Elma manqua de défaillir lorsque la sensation brûlante de leurs doigts serrés autour de sa mâchoire pour l’examiner en détail picota sa peau comme s’ils étaient là, devant elle.
Une attaque de panique la saisit, lorsqu’elle revit ces hommes passer à l’acte après avoir posé leurs mains à leur ceinture. Leurs doigts sales jouant sur son corps meurtri. Leurs regards lubriques la défiant de leur résister. Leurs langues s’insinuant sur la moindre parcelle de sa peau, jusque dans les recoins les plus sensibles, lui arrachant des cris de terreur et de douleur.
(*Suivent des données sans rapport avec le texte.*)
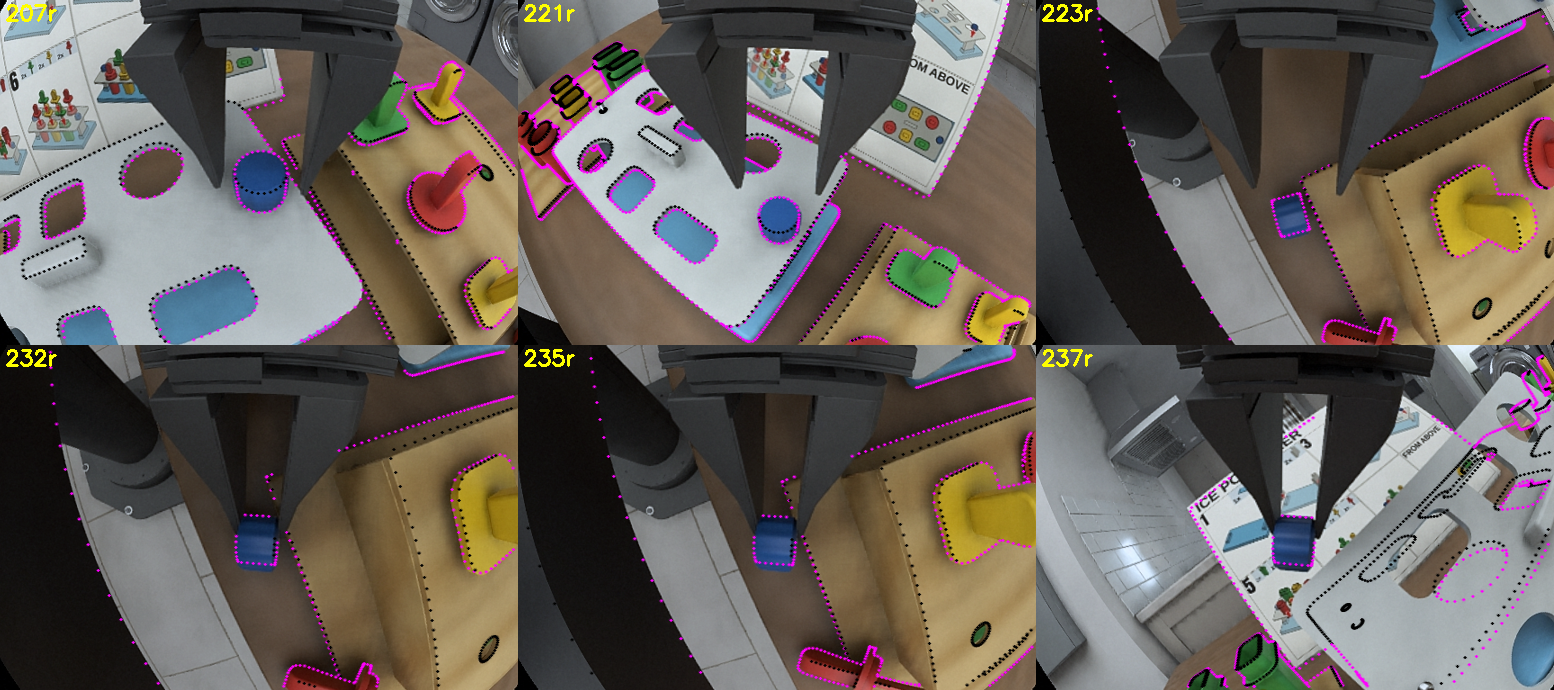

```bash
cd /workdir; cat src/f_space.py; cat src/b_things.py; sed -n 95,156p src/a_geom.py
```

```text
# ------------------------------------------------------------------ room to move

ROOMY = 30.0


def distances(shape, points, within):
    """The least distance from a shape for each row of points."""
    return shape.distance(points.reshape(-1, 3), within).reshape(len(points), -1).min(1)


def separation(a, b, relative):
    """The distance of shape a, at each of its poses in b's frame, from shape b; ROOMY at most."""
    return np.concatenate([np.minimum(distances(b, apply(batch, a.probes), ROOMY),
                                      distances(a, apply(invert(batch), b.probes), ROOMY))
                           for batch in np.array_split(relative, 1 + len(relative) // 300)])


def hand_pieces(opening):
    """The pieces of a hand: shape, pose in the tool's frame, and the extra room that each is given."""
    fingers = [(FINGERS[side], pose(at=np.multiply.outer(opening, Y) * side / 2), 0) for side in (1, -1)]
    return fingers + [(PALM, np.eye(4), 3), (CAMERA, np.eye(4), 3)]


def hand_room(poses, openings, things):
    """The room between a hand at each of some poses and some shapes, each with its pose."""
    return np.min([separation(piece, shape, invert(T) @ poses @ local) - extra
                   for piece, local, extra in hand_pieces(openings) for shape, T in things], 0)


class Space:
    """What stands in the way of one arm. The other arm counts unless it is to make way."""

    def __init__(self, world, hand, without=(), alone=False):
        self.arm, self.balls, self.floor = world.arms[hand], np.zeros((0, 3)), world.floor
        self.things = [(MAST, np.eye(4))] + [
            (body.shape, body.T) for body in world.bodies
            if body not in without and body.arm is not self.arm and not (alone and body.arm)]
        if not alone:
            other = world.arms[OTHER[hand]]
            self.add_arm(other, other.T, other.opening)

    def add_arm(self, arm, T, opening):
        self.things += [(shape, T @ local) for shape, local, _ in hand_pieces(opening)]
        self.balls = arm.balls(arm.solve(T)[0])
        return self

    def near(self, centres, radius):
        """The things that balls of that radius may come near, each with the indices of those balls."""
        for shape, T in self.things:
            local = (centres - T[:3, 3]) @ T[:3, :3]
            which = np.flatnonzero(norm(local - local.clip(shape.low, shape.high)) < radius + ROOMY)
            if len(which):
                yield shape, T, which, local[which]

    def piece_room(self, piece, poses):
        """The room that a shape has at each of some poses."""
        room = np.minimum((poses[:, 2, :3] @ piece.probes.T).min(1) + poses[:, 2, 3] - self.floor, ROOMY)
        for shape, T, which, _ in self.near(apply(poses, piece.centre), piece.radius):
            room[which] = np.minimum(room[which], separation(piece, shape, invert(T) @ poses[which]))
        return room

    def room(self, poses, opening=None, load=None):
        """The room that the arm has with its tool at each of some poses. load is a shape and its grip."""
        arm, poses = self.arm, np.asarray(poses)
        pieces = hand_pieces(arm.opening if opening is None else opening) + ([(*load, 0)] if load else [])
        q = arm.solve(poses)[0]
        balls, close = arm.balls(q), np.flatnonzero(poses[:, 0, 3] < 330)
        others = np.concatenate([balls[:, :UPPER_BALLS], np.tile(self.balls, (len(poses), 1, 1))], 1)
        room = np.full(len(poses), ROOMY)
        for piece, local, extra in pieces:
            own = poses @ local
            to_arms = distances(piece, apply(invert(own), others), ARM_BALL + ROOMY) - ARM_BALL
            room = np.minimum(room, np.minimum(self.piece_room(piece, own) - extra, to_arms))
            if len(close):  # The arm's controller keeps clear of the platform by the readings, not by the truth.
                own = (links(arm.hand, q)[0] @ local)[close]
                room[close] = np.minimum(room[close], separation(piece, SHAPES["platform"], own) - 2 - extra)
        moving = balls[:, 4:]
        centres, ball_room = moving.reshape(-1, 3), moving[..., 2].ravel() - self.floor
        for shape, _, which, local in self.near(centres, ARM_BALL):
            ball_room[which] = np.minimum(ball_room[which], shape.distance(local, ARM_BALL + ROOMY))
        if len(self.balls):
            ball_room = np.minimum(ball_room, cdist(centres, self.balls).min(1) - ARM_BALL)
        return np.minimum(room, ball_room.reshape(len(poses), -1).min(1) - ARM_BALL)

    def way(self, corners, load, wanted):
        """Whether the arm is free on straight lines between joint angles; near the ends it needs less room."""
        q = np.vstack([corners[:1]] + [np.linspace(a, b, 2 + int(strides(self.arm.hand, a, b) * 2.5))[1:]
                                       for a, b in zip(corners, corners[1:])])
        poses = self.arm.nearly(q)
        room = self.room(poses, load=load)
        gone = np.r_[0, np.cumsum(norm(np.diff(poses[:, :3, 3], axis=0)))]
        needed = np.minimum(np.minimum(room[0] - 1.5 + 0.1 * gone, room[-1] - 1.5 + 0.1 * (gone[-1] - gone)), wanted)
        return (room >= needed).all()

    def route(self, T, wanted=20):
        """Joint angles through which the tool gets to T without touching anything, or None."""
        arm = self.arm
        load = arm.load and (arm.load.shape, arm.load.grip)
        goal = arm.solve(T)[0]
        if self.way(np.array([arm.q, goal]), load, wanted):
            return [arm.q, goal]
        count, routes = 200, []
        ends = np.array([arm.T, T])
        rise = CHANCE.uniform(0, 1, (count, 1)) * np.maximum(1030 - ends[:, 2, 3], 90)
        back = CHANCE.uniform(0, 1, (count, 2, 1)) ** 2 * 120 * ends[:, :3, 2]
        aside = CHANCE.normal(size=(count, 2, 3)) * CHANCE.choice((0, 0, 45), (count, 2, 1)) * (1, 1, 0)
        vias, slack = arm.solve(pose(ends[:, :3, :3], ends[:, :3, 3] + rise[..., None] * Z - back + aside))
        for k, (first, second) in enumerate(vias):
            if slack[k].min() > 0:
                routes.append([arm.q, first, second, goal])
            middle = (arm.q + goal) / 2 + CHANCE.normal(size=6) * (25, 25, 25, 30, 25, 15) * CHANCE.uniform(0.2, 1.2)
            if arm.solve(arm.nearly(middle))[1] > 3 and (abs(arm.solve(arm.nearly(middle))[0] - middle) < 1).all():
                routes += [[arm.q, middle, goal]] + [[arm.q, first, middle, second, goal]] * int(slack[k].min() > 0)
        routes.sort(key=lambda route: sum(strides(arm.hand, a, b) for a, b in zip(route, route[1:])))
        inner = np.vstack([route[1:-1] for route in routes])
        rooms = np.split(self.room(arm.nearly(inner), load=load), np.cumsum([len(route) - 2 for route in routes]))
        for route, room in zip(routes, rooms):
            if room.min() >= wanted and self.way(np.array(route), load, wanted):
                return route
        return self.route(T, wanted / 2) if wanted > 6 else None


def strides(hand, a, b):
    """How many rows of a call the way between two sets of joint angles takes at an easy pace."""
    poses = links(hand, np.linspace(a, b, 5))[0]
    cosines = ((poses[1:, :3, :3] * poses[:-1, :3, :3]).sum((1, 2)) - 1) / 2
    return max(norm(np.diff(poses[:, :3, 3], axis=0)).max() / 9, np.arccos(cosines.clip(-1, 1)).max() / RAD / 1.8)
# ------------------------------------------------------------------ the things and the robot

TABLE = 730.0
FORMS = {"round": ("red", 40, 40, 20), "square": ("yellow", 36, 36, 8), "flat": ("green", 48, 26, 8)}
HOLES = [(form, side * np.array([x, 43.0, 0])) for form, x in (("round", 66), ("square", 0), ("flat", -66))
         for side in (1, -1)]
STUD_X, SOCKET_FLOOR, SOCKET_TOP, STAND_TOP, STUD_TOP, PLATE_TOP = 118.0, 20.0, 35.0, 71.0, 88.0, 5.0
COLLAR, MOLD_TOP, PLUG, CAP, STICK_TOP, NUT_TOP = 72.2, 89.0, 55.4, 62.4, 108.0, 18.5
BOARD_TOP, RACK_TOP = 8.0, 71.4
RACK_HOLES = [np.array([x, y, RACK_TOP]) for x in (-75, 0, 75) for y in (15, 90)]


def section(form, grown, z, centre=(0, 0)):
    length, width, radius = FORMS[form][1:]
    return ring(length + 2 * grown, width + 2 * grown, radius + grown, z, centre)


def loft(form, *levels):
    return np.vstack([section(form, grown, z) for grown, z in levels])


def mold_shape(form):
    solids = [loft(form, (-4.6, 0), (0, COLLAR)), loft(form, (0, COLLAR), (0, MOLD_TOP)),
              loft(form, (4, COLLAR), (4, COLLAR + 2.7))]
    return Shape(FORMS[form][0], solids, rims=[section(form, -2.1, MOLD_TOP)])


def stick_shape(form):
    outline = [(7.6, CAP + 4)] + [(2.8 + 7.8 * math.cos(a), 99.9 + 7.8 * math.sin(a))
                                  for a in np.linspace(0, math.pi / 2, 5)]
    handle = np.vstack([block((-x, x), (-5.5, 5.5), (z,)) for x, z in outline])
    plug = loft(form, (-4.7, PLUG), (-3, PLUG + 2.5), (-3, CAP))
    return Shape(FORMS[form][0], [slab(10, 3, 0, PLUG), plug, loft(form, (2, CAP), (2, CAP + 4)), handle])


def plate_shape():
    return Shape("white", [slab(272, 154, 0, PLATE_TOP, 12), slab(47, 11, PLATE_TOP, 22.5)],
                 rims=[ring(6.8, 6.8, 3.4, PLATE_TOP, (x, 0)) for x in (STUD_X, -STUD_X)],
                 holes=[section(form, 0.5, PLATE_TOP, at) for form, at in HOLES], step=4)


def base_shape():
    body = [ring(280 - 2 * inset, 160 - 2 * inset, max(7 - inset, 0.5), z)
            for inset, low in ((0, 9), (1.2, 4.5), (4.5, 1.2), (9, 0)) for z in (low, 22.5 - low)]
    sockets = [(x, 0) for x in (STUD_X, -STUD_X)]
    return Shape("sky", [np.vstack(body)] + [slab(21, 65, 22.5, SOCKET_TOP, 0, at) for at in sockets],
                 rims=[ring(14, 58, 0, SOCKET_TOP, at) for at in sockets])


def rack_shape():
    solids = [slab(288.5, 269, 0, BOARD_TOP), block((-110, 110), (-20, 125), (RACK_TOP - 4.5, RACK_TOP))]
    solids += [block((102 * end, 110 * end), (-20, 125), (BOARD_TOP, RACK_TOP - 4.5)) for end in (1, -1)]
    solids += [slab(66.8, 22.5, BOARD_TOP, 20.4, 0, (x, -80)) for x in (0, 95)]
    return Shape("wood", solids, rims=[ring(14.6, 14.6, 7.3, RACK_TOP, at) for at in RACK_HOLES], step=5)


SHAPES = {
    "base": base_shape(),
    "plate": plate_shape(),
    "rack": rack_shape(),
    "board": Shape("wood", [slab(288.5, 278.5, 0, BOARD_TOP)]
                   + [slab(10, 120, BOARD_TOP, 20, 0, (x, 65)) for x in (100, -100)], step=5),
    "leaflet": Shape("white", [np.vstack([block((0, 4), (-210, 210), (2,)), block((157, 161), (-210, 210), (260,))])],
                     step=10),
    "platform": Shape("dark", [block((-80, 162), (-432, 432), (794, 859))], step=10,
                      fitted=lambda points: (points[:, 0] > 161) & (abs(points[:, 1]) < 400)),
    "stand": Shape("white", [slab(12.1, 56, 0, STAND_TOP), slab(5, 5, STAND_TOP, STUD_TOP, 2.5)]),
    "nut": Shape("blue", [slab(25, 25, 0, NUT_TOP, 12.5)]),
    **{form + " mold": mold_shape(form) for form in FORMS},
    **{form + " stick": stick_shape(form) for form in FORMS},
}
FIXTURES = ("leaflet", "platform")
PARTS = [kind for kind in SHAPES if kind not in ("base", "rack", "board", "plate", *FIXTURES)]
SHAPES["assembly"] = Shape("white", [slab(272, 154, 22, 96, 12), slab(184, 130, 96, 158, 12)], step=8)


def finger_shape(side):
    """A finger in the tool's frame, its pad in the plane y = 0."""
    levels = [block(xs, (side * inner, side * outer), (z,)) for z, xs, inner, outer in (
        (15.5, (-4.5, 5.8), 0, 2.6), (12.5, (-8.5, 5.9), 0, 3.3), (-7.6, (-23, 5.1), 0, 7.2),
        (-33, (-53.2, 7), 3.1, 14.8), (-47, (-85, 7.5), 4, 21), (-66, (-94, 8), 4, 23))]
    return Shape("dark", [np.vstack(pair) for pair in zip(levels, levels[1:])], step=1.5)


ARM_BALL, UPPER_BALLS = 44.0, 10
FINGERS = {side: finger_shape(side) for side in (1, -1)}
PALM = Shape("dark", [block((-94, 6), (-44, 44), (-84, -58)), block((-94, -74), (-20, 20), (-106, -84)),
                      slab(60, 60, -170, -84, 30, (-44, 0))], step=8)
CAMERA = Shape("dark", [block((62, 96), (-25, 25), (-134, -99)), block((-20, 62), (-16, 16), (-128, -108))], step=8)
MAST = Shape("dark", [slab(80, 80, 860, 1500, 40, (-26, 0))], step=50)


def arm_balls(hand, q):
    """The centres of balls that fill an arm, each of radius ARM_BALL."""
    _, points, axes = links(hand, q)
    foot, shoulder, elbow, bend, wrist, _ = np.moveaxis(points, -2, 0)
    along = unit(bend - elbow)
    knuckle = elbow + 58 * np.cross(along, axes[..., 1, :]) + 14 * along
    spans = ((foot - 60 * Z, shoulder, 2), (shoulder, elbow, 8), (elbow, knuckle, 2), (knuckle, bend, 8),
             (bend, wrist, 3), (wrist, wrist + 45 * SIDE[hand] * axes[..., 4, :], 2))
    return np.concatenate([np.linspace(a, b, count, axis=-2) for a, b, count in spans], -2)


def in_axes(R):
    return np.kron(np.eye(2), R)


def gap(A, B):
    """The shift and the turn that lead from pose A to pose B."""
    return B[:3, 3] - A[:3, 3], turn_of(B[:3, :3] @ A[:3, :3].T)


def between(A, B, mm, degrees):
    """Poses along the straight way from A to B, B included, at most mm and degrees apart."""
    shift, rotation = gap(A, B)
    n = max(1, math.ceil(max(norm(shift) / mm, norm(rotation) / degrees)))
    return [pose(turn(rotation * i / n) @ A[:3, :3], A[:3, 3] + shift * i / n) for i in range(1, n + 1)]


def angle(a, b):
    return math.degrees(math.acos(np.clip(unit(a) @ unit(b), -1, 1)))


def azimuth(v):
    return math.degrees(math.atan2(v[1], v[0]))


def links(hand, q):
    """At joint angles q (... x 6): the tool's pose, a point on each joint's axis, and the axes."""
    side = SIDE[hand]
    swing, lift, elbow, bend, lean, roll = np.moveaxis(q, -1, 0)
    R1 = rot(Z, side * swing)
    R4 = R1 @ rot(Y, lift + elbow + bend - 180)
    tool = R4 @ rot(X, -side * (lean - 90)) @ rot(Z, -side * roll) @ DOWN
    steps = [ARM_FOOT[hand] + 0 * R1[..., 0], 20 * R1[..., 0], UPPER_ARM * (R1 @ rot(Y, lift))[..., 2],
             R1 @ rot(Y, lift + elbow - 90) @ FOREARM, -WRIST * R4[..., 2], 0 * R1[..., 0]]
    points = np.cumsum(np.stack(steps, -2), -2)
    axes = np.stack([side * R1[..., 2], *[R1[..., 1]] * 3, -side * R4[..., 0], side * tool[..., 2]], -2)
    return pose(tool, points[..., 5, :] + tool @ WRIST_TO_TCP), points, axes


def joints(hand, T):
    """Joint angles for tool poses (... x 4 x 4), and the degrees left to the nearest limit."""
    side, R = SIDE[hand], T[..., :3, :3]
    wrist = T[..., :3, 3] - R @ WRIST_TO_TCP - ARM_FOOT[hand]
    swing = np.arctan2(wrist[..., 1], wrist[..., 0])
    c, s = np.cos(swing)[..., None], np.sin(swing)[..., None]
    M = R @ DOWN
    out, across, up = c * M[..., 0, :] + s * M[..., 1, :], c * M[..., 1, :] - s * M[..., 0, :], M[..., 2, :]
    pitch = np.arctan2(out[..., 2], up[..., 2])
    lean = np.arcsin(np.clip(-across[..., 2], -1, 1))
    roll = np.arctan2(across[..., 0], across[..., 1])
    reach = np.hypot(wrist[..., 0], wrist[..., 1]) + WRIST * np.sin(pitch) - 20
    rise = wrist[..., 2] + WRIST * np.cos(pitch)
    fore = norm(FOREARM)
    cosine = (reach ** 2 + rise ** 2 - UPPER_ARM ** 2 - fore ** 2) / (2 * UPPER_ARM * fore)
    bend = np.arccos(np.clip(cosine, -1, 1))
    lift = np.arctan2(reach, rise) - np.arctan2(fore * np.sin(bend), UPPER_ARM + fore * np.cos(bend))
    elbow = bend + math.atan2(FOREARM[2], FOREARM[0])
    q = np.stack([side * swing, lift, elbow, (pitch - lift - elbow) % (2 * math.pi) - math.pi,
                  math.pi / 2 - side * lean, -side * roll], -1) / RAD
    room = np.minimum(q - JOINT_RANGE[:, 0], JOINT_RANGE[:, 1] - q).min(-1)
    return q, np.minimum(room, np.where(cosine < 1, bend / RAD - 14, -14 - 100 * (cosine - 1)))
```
Et leur brutalité, leurs mains l’obligeant à se soumettre.
Le doute s’insinua en elle. Son hôte était un homme. Était-il si différent des autres qu’il cherchait à le faire croire ?
Soudain apeurée, elle saisit vivement le poignard pour le jeter au visage du Mage. L’arme se figea dans les airs avant de l’atteindre. Elma trembla, effrayée par sa perte de contrôle. Les larmes ruisselèrent sur ses joues et elle s’effondra.